These two colleagues have been my guides, my inspirations, one from Austin, and one is living in Warsaw, Poland. Our team also includes a recently retired doc from Seattle, an operational pro who is a fellow Episcopalian in Houston, and a young teacher from a seminary in Minneapolis. We represent a variety of disciplines and backgrounds, which is our gift to one another. When we meet, the fires of life burn bright and we urge each other on into God’s future, with hopes of making a difference.

Through the magic of Zoom, we get together to conspire as to how we might assist in the birthing of a better way to do church, focusing on the spiritual health of those who lead such organizations.

We have been working for some time now to design a creative event for ministerial leaders, mostly clergy types, who are wanting to dive deep into their transformation path.

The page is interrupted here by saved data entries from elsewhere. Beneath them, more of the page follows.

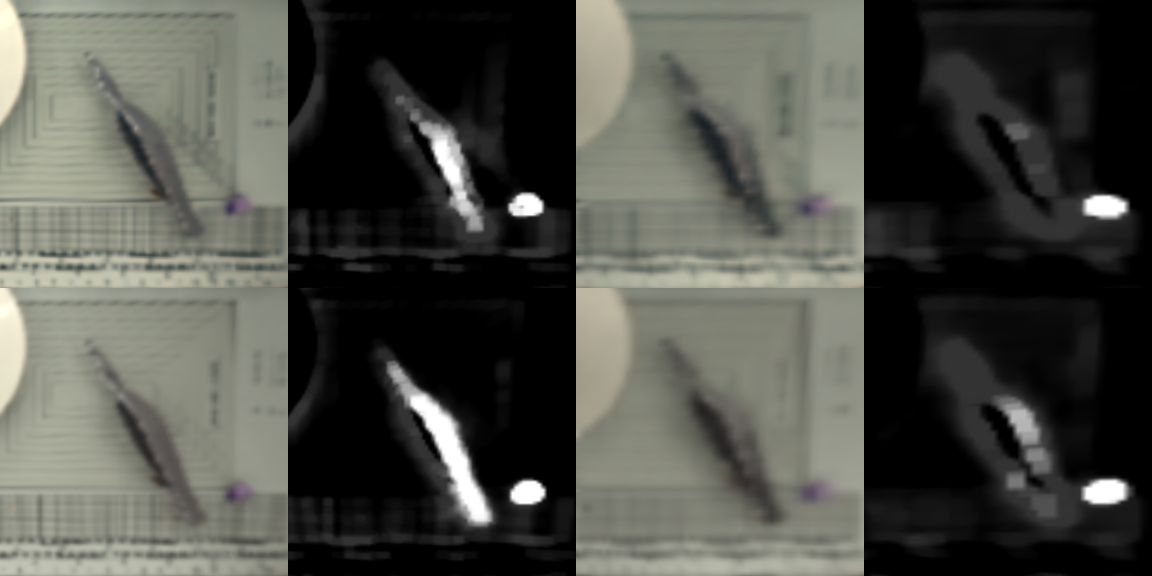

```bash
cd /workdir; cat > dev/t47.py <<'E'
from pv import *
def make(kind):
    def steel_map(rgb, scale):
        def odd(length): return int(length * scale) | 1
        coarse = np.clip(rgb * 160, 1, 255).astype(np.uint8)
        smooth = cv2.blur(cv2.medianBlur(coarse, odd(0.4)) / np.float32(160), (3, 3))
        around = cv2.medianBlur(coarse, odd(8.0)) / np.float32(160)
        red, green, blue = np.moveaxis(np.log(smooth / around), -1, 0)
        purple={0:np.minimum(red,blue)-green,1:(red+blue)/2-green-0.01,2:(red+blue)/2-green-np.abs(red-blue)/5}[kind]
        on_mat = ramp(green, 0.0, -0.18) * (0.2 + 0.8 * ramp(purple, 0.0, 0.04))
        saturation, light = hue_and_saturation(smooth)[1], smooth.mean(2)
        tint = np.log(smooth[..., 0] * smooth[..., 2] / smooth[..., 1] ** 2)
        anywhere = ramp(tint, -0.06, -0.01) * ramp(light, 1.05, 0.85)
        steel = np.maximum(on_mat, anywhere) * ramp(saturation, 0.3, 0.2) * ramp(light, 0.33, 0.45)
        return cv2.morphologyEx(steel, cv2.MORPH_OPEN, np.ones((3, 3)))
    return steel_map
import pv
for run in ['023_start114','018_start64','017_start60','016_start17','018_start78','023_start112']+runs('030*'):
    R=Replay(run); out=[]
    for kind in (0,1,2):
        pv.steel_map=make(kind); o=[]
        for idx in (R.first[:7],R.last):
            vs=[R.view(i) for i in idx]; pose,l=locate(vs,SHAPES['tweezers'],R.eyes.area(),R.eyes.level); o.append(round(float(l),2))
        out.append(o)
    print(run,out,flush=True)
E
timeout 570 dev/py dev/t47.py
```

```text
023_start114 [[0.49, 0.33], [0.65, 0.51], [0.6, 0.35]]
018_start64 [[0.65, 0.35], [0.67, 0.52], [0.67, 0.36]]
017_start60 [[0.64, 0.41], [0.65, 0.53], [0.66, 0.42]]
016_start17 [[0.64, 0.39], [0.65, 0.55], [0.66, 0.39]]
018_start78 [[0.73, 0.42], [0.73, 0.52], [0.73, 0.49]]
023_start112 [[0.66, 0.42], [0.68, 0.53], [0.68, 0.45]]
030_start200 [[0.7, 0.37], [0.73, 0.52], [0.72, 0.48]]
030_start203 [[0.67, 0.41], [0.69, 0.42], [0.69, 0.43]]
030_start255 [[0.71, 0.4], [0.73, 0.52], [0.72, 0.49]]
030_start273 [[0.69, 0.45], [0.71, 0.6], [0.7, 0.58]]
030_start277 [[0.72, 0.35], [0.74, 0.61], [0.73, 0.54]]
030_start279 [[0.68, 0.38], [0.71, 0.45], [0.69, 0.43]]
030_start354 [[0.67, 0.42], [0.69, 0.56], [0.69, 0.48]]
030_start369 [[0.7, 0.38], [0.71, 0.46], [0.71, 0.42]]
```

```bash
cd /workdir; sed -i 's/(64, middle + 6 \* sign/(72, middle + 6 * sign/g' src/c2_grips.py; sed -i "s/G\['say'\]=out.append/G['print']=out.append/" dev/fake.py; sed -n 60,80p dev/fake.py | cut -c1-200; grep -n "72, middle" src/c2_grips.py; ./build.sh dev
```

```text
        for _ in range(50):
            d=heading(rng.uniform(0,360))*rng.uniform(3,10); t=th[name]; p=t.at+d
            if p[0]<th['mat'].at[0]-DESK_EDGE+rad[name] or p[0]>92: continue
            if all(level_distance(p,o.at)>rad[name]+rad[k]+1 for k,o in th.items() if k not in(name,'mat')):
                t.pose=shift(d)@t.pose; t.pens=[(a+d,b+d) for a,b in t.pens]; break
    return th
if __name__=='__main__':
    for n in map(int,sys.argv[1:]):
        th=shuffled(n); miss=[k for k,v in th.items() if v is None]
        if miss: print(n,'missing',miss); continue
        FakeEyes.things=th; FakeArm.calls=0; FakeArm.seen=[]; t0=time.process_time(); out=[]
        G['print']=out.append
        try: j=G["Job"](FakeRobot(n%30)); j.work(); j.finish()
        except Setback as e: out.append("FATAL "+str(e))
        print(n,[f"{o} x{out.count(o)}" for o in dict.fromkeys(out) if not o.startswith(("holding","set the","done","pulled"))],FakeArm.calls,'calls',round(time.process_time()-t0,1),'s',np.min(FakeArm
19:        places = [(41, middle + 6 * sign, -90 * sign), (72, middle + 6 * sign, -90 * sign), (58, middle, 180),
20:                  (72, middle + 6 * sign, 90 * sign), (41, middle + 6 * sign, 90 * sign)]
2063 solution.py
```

We do this by building a trusting community of inquiry and discovery, asking some profound questions, five actually, as to who you are. We ground the work in the messy stuff of the present moment by asking you to face the very thing that is confronting you right now. We ask: what “stuff” are you dragging behind you? What is repeatedly getting in your way of achieving what it is you say you want to accomplish with your life? What visions and dreams push and pull you to the horizons of your future? And finally, what is needed to liberate you to get on with it in this one wild, precious, short life. It is more fun than humans should be allowed to have. This work and these people have become my “church”, and it is one of the highlights of my week when we gather to plan and dream. The Spirit is present, and moving.

My friend seemed overwhelmed by my answer to his question, innocent or not, He looked puzzled, wisely pausing before speaking. The silence was pregnant, as they say. His voice took on a strange tone, sounding to me like Sam Elliott, but that was probably just my cinematic imagination, once again, running away with me. But he stated, not asking this time, “I thought you were retired and living on some damn island!”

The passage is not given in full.